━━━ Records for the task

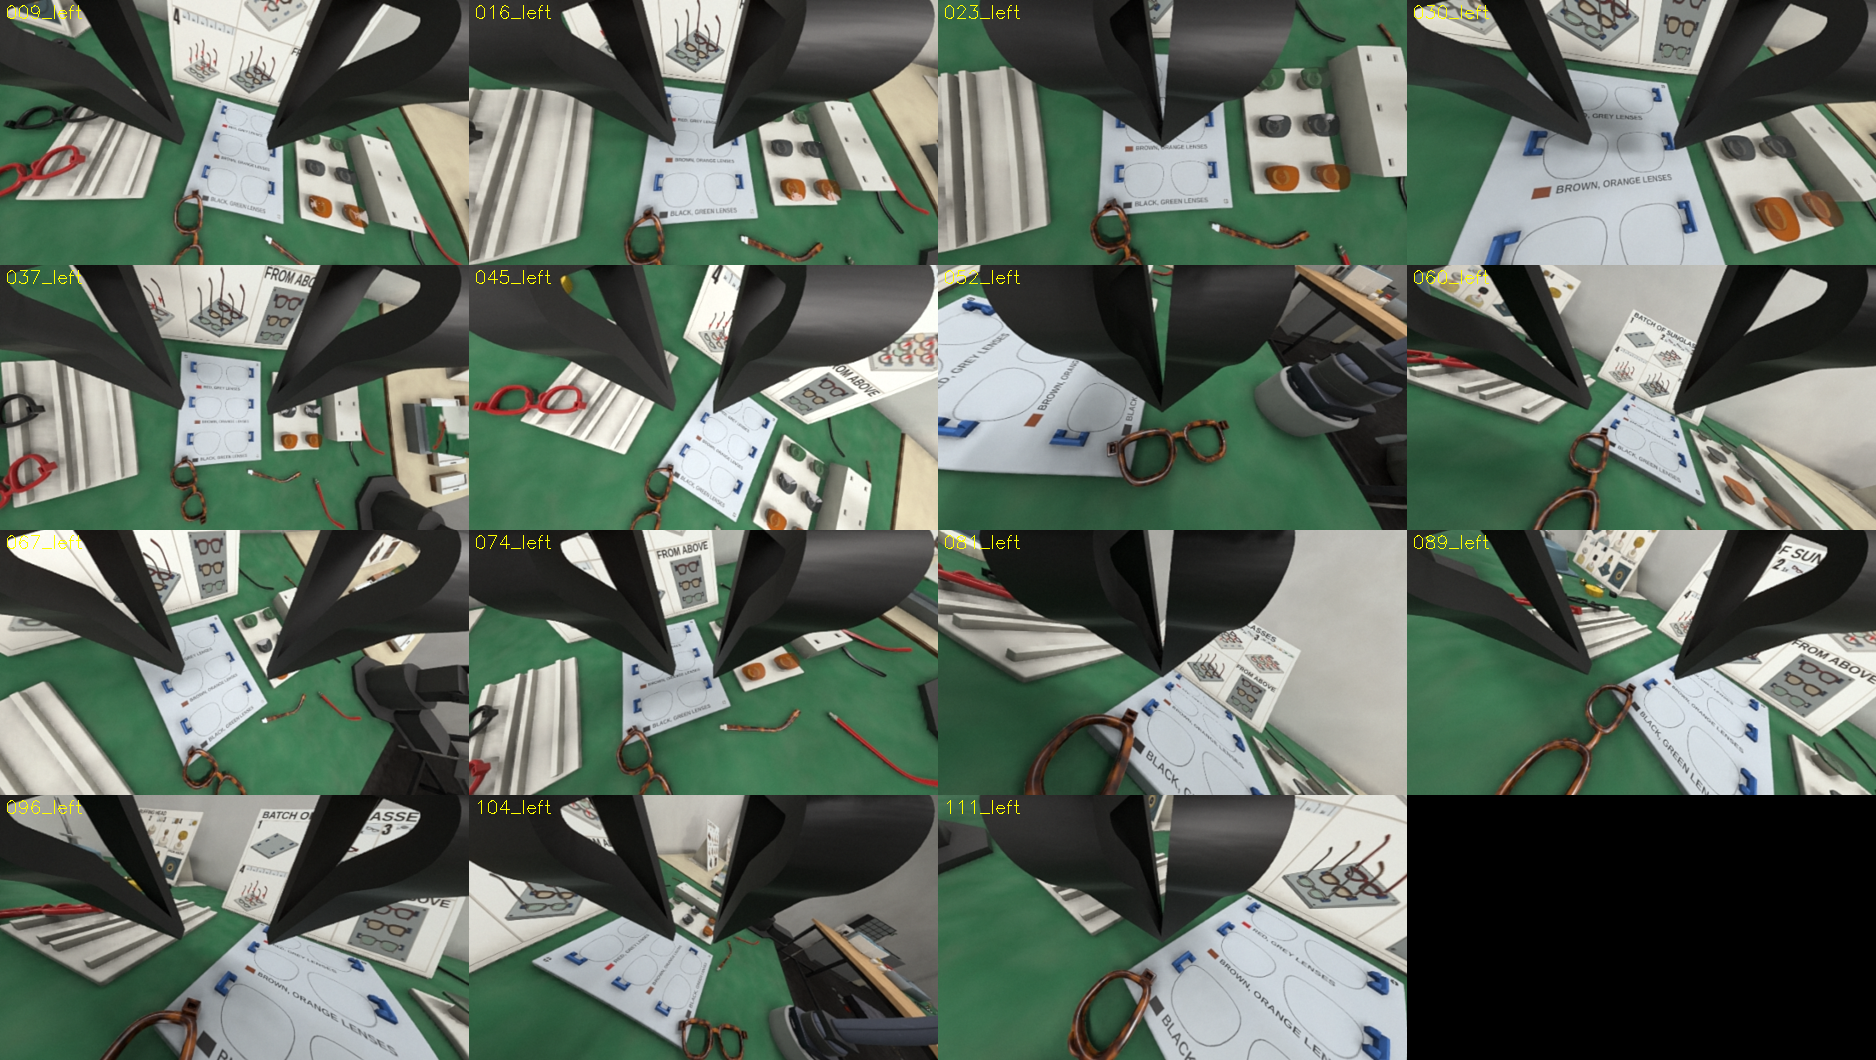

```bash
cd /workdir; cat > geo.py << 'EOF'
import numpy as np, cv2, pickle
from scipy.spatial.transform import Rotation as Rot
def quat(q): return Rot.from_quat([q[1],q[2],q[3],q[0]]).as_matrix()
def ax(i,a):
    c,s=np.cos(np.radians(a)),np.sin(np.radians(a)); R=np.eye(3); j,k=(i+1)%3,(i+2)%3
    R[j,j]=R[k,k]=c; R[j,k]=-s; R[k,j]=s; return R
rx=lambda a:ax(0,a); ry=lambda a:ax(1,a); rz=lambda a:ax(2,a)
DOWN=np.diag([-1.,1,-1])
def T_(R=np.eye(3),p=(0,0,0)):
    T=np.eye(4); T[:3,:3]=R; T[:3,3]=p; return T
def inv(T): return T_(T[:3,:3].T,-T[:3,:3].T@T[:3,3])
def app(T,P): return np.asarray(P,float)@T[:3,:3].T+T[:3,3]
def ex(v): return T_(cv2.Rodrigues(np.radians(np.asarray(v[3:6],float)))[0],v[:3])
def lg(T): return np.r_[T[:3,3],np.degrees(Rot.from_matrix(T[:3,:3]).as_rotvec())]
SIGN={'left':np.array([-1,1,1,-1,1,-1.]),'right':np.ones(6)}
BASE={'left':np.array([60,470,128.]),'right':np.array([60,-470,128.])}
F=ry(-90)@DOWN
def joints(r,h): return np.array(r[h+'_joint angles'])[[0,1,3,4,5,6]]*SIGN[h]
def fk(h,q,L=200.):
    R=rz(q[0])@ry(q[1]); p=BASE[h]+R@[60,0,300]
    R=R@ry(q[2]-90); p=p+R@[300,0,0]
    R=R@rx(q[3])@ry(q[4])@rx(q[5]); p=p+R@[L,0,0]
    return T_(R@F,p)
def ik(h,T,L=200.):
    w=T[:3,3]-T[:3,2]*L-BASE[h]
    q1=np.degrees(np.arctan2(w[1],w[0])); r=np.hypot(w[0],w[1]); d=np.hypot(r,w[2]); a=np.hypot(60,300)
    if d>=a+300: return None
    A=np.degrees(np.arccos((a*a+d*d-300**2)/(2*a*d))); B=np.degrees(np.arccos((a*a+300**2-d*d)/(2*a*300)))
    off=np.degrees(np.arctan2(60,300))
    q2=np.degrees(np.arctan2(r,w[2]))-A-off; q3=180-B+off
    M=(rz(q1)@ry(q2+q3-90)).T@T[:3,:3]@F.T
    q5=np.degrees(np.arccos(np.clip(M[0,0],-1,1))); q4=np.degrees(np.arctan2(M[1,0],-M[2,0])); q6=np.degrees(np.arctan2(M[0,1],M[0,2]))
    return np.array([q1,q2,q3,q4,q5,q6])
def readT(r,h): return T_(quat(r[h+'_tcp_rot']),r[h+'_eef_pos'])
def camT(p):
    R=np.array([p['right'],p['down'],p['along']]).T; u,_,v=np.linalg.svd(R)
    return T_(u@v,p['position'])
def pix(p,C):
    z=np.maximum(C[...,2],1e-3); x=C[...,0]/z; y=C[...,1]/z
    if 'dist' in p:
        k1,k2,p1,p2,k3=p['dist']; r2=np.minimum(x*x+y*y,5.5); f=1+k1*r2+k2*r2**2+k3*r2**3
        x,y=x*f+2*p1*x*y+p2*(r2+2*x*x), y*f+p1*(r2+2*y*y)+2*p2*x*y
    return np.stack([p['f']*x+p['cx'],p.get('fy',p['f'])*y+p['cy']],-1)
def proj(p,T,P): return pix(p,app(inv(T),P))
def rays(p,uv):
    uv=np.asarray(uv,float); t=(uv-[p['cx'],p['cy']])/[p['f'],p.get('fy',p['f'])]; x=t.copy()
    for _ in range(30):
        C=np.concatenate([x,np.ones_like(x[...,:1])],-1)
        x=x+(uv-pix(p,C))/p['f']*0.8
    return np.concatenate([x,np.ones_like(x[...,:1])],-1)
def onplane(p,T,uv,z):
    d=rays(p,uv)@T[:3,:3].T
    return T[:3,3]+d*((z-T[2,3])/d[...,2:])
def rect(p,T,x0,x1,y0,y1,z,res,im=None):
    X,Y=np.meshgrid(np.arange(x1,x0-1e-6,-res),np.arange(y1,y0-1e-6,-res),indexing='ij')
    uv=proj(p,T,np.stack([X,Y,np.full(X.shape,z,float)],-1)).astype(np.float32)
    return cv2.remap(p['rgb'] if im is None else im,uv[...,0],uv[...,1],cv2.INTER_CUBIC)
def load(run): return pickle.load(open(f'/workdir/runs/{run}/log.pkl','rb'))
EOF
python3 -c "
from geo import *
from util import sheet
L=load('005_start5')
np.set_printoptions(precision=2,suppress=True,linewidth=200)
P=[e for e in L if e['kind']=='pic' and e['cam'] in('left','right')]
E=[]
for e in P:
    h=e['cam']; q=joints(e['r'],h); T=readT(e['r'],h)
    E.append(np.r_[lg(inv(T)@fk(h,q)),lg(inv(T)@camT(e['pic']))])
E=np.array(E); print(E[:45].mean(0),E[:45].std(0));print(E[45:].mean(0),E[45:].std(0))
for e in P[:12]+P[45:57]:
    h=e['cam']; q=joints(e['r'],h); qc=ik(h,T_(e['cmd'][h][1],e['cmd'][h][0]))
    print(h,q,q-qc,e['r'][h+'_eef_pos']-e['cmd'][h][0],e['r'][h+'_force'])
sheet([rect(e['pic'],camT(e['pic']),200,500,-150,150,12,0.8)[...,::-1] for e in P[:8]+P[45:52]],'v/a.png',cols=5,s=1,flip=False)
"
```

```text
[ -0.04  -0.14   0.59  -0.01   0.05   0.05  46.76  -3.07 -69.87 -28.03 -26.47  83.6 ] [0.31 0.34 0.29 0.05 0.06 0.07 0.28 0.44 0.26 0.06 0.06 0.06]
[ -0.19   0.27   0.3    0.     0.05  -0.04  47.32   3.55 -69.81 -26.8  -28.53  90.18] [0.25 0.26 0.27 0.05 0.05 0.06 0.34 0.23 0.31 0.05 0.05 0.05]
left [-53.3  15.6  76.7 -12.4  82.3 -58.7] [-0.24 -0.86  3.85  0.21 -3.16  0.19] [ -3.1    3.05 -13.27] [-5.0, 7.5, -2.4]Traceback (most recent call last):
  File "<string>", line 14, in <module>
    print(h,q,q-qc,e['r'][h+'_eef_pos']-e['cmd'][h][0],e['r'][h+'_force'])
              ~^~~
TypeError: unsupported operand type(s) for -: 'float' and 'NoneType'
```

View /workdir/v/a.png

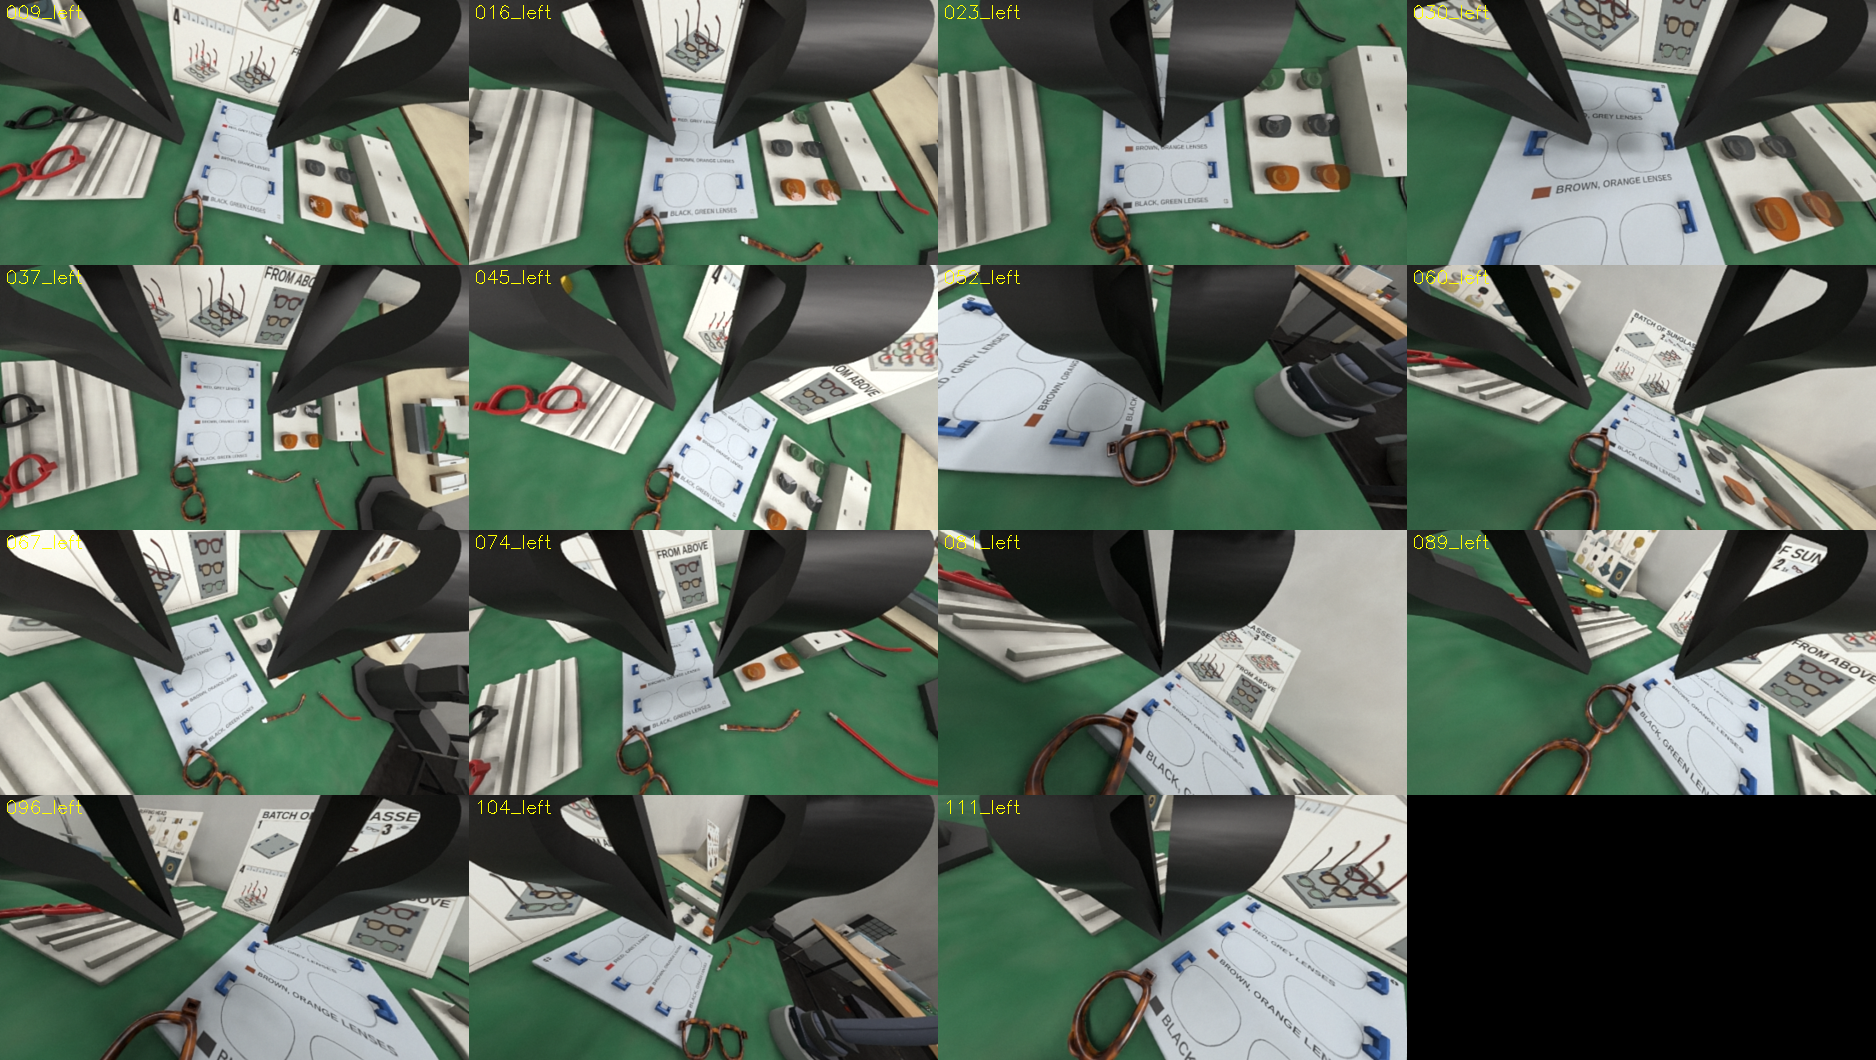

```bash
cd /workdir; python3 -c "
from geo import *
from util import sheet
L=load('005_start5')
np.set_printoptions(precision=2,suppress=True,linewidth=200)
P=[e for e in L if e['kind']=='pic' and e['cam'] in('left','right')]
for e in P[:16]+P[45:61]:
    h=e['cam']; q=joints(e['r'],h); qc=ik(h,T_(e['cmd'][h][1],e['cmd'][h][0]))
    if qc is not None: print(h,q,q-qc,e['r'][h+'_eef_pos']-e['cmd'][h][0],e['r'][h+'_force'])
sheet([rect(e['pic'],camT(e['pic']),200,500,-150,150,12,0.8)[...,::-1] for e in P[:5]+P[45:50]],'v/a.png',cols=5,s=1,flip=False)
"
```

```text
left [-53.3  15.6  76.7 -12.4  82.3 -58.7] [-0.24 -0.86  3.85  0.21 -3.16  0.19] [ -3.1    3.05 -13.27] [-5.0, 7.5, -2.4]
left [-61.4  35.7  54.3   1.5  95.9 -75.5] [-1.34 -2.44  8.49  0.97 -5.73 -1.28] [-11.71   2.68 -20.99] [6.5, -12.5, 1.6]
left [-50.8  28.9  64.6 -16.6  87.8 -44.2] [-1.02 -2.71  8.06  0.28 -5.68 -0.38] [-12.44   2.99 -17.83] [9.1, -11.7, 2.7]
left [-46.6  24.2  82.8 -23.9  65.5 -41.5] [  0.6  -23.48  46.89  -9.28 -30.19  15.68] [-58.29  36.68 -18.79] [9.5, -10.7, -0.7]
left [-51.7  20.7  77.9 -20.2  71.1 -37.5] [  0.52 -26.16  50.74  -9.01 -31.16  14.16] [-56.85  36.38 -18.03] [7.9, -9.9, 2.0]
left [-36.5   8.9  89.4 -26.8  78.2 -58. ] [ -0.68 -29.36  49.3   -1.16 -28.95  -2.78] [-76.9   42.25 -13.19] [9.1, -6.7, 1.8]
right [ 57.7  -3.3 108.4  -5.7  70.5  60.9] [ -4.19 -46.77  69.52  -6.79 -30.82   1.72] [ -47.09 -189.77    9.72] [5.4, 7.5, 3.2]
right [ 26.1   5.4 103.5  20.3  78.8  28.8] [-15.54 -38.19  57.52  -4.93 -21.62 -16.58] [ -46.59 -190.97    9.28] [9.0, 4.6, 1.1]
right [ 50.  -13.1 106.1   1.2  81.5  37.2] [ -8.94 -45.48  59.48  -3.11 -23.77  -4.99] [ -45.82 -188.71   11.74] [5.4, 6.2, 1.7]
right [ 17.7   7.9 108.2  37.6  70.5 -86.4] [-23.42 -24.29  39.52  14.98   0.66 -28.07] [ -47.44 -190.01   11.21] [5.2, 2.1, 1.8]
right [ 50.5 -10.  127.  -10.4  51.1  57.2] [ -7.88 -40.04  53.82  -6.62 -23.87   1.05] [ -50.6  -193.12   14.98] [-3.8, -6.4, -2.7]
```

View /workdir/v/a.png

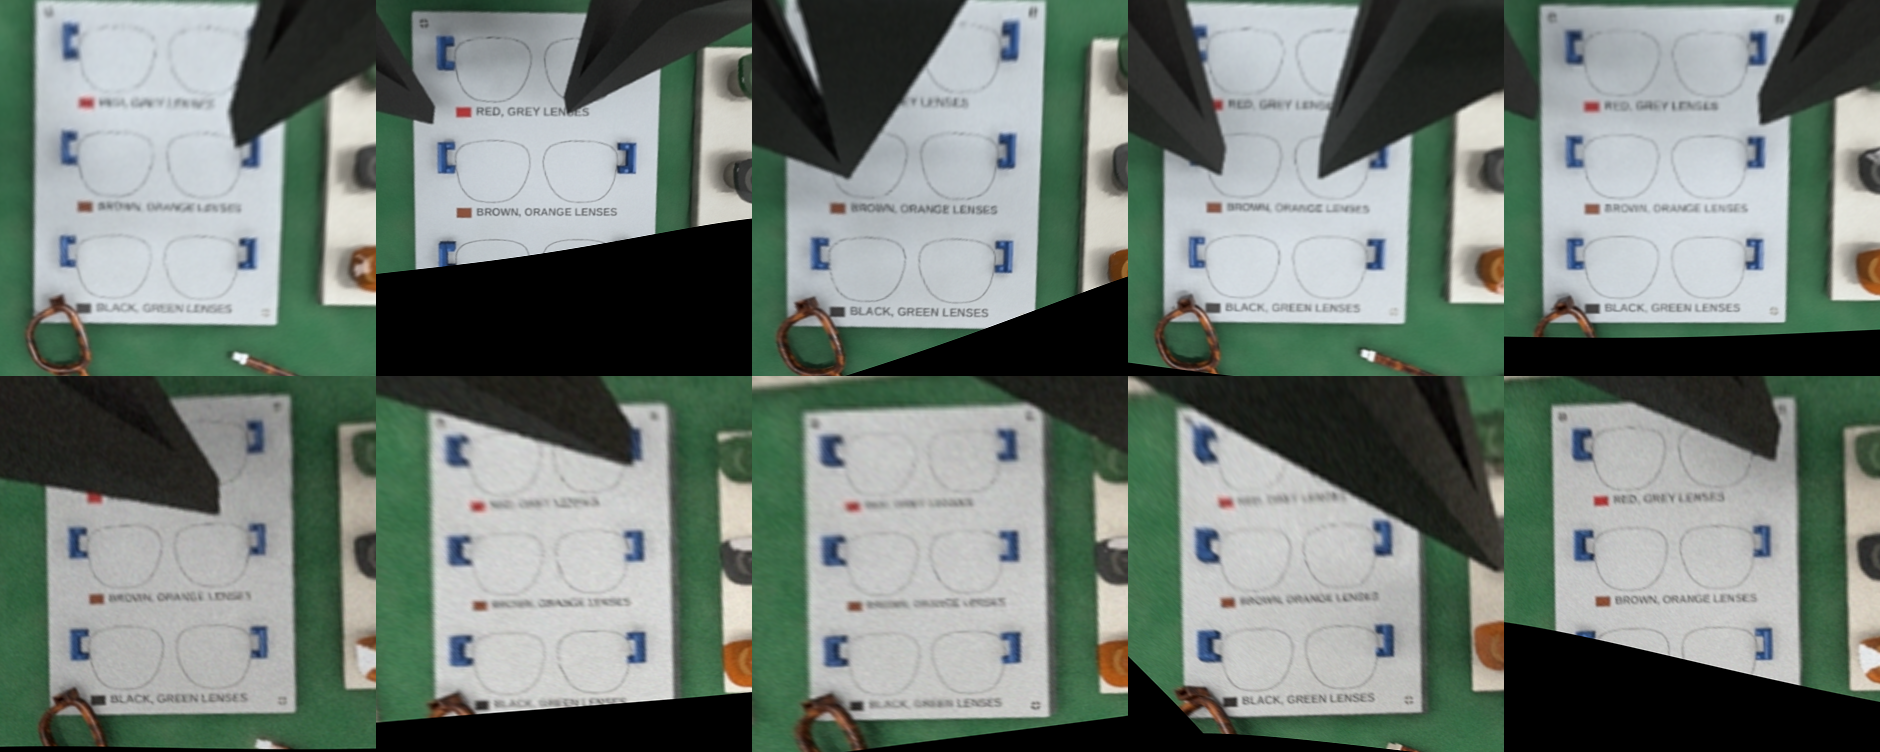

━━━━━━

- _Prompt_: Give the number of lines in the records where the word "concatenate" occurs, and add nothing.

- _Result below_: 2